I exhale, trying to let it all sink in. I have no reason to distrust her. Nevertheless, her story doesn’t quite add up. In fact, it directly conflicts with my interactions with him. “Do you really believe he can’t remember his old life?”

“I’ve asked myself that question a thousand times, and all I can tell you is I just don’t care. He’s not my brother anymore, and I thank God for it every day. The world is a better place. And if Mason never regains his memory, then fine by me.” She exhales. “Which is why you need to stay away from him.”

So that’s why she’s telling me all this.

She adds, “Lately, he’s been acting strange and asking questions about his old life.”

“You think he’s starting to remember.” I could understand why she’d be worried.

“Maybe.”

“I don’t see how I have anything to do with that.”

“I’m not sure, but ever since he bought that piece of yours, he’s been talking about it. It’s of some guy standing on a frozen beach.”

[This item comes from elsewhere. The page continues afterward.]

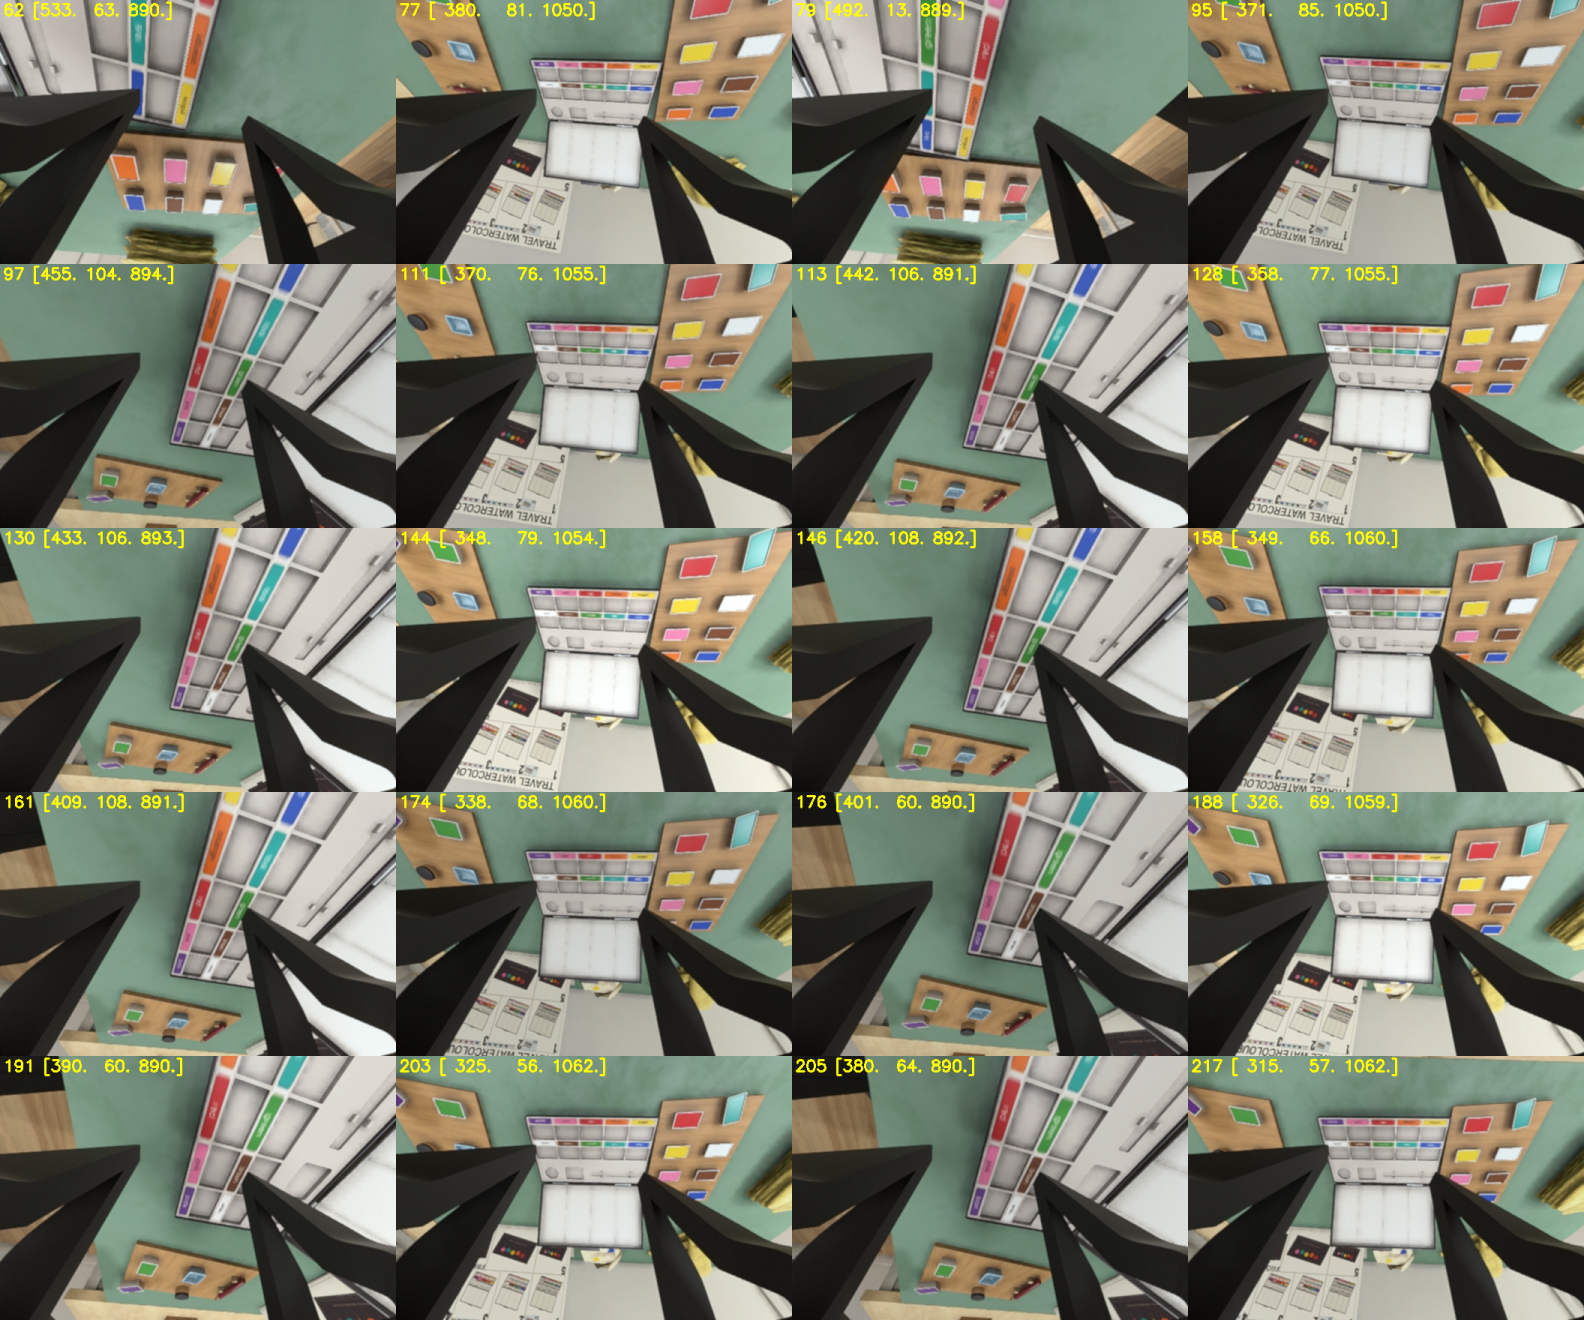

My jaw drops. It’s a framed, two-by-three mosaic mounted on a little stand to allow the light to shine through both sides of the glass for effect. It depicts a man standing at the edge of a lake.

A frozen lake.

Holy crap!

The other day, I was thinking about the dream that inspired it. It was the night Greg left a few months ago. I spent hours crying alone, too ashamed to tell anyone what’d happened—he cheated on me, took my money, and left me in debt. I didn’t know how I’d ever pick myself up. That night, I dreamed of a man dressed in black, standing with his back to me while he gazed across a frozen lake, pointing up at the gray sky. “What are you looking at?” I kept asking. Then I noticed one of the clouds. It was veined with fiery reds and oranges, and the moment I looked, it began glowing brighter, like it was on fire and I was the fuel. I woke up drenched in sweat, thinking about that news article I’d read months earlier at my grandma’s house.

“The title is Broken Man,” I mumble in disbelief. “I sold it a couple of weeks ago online to some guy named Ryan.” Right after I found the bottle.